Title: Lost Purpose (Pt 2/2)
Author: unwinding fantasy (formerly Aqua Phoenix1)
Disclaimer: Don't own The Matrix.
Rating: K+ (slashy undertones abound.)
Pairing: Smith x Neo


Smith…I know you won't believe this -- after all, it's in your nature to disagree with me -- but I do understand how you feel… I felt exactly the same before I was freed. Every day was like the one before: depressing, tedious, dull. My life was a colourless, meaningless existence and not a single day went by that I didn't contemplate suicide. I needed to rid myself of these God-awful emotions.

I'm grateful that somewhere deep inside I knew there was some reason behind it all. There had to be. It wasn't real enough. I guess that's why I so readily accepted my destiny. True, at first I didn't want things to change -- hell, any human would prefer a normal life to something strange and new -- …but I couldn't refuse. In Zion I had a meaning. It was what I had longed for all my life, a sense of belonging. I can understand that now.

Then came Trinity. Her love for me knew no boundaries; she was the only one who gave me reason to live on, to keep fighting. But you, Smith… you gave me purpose. I think that was even more important than the love I received from her. I at least owe you that much.

Truth be told, I'm still feeling empty. At least I was needed before. I was the only one who stood a chance at liberating the coppertops and bringing the Matrix to an end. But now I've completed my objective and I hate this feeling of desolation that comes with my loss of purpose, of growing obsolete, last year's car model. Trinity's gone too, just another reminder of my incompetence. Sometimes I blame you for it because if you hadn't blinded me maybe I would have been able to save her. But I also know it's only human nature at work trying to cleanse my guilt-ridden conscience. I know there's no one to blame but myself, but I still haven't come to terms with her passing away. I miss the strong reassurance she gave me. That meant more than all the faith of Zion.

So... you find yourself trapped in another prison, one just as artificial as the Matrix itself. This may come as a surprise to you, but Zion was just as confining.
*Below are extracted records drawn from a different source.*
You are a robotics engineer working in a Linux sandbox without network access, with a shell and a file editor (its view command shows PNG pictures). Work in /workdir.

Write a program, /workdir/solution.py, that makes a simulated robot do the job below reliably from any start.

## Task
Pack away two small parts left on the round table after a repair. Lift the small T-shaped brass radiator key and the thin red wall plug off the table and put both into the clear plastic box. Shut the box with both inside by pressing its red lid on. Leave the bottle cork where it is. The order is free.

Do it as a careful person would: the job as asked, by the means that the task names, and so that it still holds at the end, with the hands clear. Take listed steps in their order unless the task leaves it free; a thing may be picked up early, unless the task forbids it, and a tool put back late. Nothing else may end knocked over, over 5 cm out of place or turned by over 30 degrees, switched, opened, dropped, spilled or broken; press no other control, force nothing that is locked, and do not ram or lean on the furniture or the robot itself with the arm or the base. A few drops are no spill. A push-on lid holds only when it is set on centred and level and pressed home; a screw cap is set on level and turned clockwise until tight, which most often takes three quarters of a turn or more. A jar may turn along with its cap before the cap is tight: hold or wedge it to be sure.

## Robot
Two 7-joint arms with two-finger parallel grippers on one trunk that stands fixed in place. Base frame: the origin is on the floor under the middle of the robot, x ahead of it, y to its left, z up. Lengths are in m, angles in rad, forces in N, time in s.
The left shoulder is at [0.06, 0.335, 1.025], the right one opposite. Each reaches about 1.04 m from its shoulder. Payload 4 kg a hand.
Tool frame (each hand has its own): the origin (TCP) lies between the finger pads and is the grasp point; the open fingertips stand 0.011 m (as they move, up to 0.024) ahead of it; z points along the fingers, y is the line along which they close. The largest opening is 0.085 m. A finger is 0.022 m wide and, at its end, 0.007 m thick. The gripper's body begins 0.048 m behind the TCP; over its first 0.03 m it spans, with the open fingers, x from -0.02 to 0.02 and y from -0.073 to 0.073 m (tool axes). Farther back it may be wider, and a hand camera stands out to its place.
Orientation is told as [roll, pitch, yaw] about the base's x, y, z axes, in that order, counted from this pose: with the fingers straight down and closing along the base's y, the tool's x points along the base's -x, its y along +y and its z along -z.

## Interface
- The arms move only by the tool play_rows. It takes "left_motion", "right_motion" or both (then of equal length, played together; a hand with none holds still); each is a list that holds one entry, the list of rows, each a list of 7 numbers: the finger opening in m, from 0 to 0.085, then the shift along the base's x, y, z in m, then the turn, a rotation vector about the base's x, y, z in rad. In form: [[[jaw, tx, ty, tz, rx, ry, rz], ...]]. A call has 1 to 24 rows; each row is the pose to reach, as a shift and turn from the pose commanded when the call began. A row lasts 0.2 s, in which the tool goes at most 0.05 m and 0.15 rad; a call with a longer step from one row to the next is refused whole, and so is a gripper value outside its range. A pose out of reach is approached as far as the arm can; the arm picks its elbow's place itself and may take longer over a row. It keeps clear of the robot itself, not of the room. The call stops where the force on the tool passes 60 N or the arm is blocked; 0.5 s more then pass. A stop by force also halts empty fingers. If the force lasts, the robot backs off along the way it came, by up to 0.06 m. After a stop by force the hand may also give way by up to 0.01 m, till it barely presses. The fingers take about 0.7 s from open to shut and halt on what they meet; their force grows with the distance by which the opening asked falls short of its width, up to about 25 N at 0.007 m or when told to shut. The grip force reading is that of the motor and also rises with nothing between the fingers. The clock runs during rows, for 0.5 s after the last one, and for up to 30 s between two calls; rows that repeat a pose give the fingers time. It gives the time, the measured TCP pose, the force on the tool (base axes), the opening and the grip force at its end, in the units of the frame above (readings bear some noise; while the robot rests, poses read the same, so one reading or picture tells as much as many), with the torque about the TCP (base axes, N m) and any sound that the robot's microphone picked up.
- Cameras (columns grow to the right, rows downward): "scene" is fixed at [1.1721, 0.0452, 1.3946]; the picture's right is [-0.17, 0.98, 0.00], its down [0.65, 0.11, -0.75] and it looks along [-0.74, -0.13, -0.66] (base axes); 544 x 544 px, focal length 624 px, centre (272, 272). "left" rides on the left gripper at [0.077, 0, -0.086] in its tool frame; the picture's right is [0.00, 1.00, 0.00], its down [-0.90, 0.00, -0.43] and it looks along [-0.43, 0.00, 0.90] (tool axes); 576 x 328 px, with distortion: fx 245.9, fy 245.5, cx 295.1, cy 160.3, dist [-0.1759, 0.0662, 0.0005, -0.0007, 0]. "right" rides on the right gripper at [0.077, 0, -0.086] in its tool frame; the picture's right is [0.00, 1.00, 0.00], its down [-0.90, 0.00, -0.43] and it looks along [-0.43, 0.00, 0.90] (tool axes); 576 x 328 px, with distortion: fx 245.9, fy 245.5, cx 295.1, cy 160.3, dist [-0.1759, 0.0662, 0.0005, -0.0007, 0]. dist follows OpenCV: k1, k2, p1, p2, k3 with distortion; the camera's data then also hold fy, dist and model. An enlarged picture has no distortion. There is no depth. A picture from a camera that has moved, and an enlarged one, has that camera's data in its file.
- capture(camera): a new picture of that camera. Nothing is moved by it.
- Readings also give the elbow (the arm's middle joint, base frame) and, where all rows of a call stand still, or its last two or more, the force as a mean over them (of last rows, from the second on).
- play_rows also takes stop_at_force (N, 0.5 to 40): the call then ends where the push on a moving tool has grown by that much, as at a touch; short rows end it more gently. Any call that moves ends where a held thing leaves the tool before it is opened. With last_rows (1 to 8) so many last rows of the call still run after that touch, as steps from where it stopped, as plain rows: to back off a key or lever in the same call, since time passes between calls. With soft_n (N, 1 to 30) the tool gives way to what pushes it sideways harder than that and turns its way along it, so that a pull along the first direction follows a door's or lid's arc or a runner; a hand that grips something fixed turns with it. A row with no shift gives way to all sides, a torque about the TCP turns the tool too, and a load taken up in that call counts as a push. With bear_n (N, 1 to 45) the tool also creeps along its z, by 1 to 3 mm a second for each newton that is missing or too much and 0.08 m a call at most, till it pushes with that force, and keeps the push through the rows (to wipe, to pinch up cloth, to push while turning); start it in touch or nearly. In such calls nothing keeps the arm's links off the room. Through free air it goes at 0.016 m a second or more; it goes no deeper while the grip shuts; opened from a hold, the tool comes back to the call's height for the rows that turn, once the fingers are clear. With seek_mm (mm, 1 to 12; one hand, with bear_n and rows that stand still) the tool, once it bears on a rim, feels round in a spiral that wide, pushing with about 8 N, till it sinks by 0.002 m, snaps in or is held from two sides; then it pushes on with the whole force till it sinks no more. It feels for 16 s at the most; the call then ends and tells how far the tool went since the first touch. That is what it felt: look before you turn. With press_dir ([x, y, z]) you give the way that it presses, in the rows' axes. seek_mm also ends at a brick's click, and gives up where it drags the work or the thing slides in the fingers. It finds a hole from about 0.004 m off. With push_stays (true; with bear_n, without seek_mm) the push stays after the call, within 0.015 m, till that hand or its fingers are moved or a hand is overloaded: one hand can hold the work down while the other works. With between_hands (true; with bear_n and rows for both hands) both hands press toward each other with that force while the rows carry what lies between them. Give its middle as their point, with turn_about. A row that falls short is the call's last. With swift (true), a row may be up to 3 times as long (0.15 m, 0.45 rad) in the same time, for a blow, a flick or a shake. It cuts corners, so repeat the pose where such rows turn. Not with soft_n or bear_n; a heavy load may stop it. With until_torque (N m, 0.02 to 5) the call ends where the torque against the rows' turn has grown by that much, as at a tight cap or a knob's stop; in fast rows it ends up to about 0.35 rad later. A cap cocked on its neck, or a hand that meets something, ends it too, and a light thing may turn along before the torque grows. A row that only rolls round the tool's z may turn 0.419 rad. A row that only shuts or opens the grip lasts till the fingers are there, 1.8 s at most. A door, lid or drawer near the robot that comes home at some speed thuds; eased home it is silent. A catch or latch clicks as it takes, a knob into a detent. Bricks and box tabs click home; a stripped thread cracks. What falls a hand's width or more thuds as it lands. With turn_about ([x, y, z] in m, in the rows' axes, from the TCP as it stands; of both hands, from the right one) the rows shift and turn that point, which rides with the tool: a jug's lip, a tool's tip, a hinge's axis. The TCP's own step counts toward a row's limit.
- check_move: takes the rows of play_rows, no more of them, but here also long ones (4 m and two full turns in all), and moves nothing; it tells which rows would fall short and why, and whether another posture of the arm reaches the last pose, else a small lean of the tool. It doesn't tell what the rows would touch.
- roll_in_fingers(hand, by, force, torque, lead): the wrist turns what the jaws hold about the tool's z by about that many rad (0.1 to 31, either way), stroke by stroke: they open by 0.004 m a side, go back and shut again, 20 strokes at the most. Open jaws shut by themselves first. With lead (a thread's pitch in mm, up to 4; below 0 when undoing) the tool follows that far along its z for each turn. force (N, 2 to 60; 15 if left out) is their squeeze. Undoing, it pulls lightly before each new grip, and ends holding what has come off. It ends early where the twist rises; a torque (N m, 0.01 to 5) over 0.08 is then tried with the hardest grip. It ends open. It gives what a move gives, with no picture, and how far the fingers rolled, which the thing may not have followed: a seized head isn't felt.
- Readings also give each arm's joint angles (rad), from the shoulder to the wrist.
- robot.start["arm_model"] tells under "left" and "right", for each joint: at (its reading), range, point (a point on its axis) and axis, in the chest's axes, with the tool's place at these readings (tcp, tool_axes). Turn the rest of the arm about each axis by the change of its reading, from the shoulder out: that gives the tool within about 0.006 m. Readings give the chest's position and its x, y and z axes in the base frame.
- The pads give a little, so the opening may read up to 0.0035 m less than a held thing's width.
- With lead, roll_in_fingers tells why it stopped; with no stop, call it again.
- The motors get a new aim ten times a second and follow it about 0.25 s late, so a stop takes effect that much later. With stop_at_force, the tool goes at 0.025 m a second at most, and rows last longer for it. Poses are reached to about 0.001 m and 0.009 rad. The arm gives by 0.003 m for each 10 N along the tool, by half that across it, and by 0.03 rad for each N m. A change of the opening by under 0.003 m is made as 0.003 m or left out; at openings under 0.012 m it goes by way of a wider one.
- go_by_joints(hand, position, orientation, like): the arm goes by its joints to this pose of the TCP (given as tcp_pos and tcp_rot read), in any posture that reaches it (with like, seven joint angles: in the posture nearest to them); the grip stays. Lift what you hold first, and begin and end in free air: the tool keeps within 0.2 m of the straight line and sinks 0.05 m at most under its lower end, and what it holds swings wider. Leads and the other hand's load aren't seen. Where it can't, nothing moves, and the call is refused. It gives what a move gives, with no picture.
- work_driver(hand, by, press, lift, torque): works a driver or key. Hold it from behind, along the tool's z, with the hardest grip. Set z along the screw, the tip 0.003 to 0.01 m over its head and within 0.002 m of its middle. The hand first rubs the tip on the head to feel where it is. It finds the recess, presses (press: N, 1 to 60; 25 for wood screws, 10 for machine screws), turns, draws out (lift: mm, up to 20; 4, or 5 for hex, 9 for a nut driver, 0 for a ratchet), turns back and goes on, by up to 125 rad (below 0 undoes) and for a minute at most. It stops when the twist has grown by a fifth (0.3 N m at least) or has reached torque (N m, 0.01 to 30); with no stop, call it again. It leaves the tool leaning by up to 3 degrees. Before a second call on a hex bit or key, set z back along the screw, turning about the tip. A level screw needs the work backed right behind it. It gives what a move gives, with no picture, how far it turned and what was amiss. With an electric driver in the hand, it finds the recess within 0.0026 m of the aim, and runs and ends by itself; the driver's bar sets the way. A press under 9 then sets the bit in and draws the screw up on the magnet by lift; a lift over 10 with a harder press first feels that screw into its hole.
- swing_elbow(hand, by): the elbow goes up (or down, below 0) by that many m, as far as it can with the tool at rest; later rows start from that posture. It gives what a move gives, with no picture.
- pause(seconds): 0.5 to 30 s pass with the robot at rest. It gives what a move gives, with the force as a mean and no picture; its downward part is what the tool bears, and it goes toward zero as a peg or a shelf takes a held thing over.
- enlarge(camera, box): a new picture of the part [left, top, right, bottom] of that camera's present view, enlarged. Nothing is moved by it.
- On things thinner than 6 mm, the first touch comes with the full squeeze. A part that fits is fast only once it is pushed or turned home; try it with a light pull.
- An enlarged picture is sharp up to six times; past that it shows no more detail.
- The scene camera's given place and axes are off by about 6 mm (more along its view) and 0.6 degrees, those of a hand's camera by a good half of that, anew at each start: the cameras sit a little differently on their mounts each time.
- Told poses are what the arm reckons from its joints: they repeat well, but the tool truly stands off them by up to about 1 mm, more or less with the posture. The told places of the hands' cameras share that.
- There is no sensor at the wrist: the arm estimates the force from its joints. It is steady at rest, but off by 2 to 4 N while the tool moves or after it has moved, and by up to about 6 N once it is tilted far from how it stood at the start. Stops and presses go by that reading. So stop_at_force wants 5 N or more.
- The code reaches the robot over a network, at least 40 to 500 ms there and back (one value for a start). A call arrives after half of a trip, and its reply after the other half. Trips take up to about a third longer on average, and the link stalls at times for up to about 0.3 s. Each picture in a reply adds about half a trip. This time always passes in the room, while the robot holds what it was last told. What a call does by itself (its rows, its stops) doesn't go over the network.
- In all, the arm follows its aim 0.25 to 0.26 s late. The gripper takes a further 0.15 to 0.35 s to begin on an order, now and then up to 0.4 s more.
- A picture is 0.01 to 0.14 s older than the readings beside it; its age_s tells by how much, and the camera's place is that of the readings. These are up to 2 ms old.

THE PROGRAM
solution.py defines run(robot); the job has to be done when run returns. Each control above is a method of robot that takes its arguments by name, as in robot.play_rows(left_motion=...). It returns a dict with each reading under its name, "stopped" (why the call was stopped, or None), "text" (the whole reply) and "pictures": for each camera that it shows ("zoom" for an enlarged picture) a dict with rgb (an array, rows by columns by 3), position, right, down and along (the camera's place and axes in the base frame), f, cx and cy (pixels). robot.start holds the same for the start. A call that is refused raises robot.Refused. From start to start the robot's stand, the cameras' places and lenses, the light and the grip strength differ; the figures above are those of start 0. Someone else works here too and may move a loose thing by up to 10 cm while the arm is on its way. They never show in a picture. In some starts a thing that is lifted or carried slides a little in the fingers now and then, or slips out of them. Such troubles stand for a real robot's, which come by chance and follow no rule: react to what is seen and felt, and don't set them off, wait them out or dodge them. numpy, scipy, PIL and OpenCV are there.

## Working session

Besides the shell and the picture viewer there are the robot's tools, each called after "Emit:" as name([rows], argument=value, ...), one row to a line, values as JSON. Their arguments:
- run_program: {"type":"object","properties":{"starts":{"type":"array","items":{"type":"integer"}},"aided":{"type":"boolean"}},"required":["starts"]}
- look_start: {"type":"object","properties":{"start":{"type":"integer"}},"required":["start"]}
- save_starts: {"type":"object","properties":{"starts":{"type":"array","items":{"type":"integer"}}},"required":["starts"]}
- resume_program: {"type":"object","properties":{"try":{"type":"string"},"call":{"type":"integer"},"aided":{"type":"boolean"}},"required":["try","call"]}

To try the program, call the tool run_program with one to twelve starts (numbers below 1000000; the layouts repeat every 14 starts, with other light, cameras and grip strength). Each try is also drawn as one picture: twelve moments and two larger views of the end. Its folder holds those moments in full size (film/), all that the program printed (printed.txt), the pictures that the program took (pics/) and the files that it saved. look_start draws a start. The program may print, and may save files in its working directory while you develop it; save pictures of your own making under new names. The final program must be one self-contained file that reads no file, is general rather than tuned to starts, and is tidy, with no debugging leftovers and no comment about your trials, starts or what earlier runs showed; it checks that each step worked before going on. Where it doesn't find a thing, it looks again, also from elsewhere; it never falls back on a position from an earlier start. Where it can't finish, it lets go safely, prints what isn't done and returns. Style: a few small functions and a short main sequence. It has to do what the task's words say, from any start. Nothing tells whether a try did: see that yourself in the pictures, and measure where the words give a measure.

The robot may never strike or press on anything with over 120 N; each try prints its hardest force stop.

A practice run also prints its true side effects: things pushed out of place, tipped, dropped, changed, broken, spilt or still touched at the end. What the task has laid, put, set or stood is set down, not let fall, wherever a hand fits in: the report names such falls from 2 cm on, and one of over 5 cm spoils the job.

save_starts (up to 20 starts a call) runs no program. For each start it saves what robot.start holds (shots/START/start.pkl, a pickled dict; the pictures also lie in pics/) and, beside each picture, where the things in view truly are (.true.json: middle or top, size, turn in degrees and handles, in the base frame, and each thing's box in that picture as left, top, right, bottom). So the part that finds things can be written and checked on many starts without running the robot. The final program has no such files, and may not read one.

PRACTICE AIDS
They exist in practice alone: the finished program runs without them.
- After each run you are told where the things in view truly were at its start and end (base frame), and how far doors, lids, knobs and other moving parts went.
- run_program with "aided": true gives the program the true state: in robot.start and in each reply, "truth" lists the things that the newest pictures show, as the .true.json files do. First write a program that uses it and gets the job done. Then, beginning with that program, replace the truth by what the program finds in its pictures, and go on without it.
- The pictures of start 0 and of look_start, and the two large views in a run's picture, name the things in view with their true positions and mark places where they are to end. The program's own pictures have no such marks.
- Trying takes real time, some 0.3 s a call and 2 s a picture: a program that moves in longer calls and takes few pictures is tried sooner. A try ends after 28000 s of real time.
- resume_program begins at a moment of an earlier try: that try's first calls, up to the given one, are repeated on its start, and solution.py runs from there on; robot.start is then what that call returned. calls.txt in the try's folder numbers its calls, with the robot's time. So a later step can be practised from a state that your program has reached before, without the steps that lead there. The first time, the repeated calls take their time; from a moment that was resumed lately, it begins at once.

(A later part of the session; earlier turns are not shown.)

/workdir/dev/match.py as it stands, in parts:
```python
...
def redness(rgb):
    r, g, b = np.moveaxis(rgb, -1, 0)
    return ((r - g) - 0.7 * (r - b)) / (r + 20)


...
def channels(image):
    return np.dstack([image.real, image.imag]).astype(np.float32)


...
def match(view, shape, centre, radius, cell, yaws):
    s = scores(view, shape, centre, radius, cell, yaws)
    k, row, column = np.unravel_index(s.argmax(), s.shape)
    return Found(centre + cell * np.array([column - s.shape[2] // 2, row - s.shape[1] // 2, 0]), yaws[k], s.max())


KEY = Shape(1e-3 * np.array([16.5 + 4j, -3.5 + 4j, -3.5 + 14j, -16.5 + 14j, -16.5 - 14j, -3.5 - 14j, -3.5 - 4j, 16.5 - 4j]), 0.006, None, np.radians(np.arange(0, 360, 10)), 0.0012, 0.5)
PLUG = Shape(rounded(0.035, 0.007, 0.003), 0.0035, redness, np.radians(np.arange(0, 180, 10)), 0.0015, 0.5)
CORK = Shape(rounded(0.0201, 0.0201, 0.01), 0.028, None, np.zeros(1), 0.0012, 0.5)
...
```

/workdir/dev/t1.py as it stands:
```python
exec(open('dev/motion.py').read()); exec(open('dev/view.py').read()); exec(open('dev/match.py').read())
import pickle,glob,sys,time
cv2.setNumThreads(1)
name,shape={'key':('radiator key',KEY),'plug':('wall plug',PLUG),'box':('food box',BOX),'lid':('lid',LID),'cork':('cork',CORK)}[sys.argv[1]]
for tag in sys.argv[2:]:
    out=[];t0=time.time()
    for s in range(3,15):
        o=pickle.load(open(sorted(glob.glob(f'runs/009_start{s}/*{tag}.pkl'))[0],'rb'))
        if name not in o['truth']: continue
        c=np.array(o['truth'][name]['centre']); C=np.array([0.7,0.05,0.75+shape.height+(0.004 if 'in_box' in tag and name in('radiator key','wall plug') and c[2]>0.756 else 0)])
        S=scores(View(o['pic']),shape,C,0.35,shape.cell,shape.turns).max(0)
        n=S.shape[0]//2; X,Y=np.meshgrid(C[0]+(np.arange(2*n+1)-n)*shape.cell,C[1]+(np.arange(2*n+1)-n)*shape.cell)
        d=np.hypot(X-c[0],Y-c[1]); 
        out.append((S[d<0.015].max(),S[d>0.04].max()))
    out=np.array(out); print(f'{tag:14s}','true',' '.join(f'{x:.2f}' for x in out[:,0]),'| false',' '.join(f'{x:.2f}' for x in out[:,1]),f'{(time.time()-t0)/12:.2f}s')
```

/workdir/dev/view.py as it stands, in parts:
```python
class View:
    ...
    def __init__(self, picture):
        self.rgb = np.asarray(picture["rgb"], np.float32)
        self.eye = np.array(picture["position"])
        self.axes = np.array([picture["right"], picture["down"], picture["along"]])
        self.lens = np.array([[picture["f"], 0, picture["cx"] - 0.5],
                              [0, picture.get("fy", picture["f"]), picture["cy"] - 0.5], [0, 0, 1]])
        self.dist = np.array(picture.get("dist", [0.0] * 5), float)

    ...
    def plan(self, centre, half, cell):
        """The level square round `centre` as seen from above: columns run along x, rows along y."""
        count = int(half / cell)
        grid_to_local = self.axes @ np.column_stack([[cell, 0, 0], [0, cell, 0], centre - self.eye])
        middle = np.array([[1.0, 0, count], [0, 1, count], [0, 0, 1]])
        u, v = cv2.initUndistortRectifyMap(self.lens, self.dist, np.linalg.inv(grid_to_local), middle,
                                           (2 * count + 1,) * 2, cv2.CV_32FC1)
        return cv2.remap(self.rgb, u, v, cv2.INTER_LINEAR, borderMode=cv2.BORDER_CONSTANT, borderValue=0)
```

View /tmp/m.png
I couldn't go anywhere without being recognized. I was continually burdened by millions of insignificant questions; people wanted my opinions when in actuality my opinion's no better than anyone else's. I felt… stupid. Ridiculed. Like there was no true reason for me to continue living. Then I was back in that uncomfortable chair with my headphones blaring cryptic songs, slumped over my desk while meaningless messages scrawl across my computer screen. And I felt like dying.

Everyone back home (Home? Did I ever really have one?) expects so much of me. Surely they still believe I will return to them. But I'm not a god. I was driven crazy by all that pressure. I know it must sound selfish to you, but I can't reject my feelings. That would be denying my own humanity. I must accept them and turn them to my own advantage. It's the only way I can blunder my way through another awkward day as mankind's "savior."
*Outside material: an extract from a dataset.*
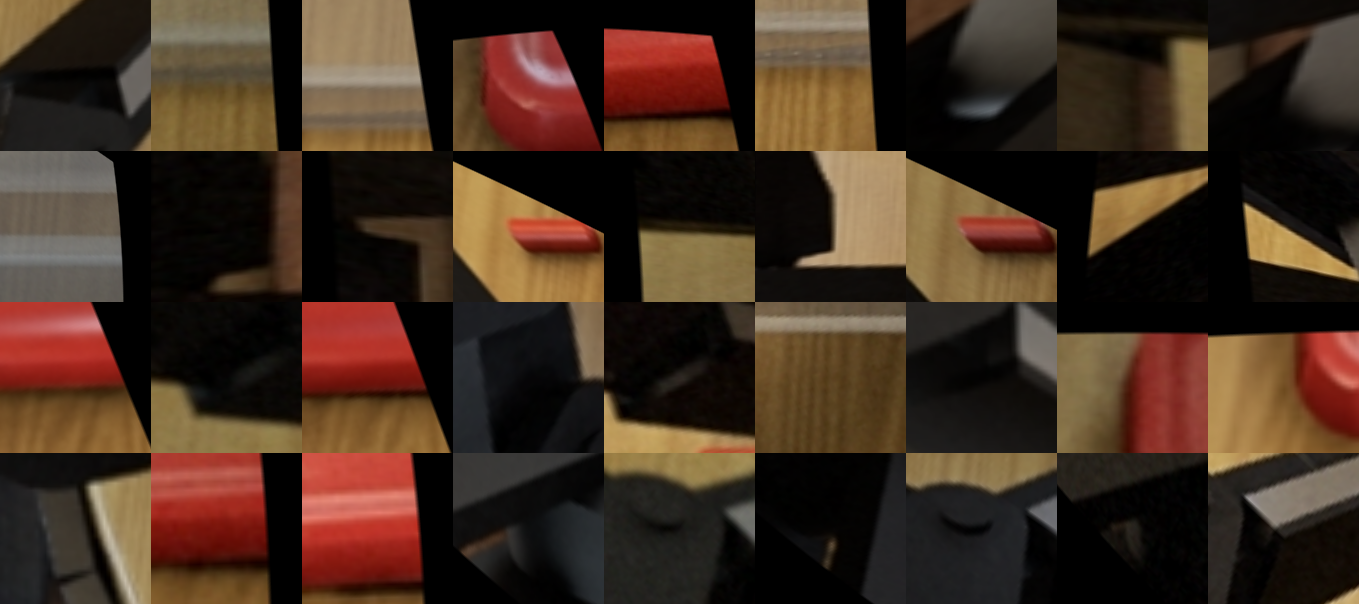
I want to tell you I hate you. I want to say that the very thought of you makes me nauseous. But I can't. You don't make me angry anymore and that scares me shitless. The thought of fighting you again excites me, re-energizes my body -- it's like the euphoria that only the highest quality hash brings, but better. And I feel like my life has meaning again. I want to fight you. I want my purpose back.